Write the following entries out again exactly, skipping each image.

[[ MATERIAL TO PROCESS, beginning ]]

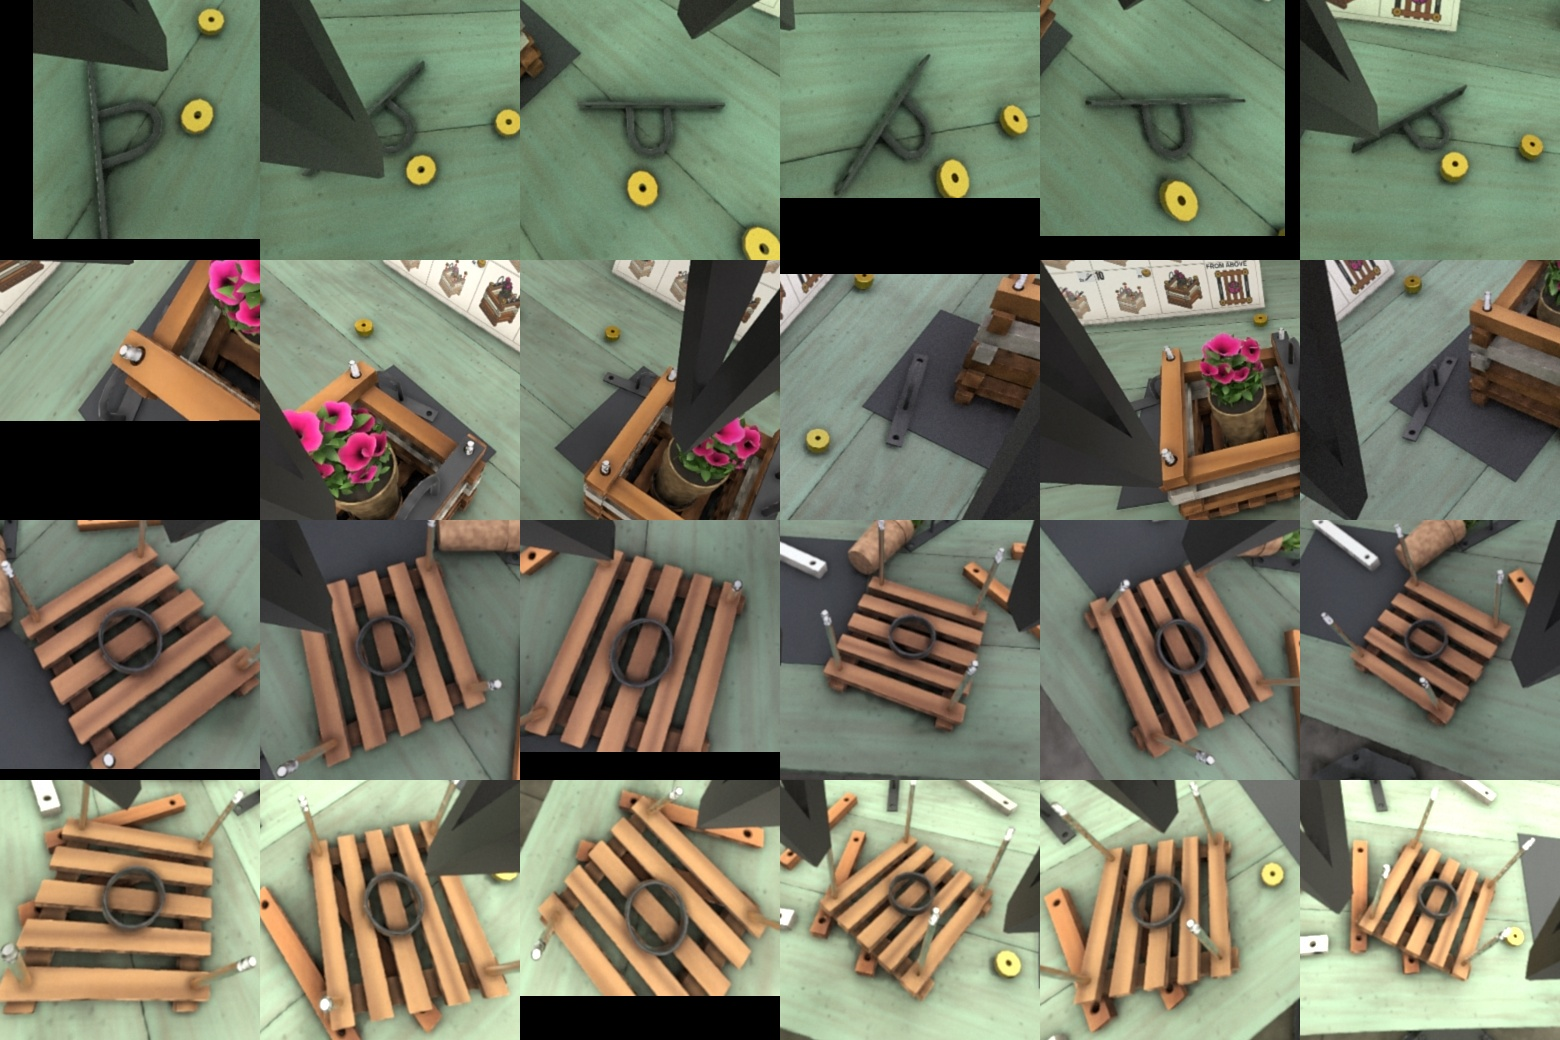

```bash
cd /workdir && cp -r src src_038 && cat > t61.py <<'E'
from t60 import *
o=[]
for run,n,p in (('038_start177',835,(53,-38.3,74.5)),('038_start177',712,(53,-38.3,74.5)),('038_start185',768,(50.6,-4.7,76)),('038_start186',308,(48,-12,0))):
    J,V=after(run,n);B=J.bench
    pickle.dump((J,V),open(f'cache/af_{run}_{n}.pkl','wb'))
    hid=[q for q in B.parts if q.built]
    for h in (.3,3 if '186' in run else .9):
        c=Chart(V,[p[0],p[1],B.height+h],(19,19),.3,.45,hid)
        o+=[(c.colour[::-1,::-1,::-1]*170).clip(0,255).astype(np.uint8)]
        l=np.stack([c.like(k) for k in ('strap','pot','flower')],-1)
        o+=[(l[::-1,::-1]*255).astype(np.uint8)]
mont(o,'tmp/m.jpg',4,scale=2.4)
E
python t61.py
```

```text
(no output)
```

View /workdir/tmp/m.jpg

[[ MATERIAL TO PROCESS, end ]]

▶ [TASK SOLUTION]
```bash
cd /workdir && cp -r src src_038 && cat > t61.py <<'E'
from t60 import *
o=[]
for run,n,p in (('038_start177',835,(53,-38.3,74.5)),('038_start177',712,(53,-38.3,74.5)),('038_start185',768,(50.6,-4.7,76)),('038_start186',308,(48,-12,0))):
    J,V=after(run,n);B=J.bench
    pickle.dump((J,V),open(f'cache/af_{run}_{n}.pkl','wb'))
    hid=[q for q in B.parts if q.built]
    for h in (.3,3 if '186' in run else .9):
        c=Chart(V,[p[0],p[1],B.height+h],(19,19),.3,.45,hid)
        o+=[(c.colour[::-1,::-1,::-1]*170).clip(0,255).astype(np.uint8)]
        l=np.stack([c.like(k) for k in ('strap','pot','flower')],-1)
        o+=[(l[::-1,::-1]*255).astype(np.uint8)]
mont(o,'tmp/m.jpg',4,scale=2.4)
E
python t61.py
```

```text
(no output)
```

View /workdir/tmp/m.jpg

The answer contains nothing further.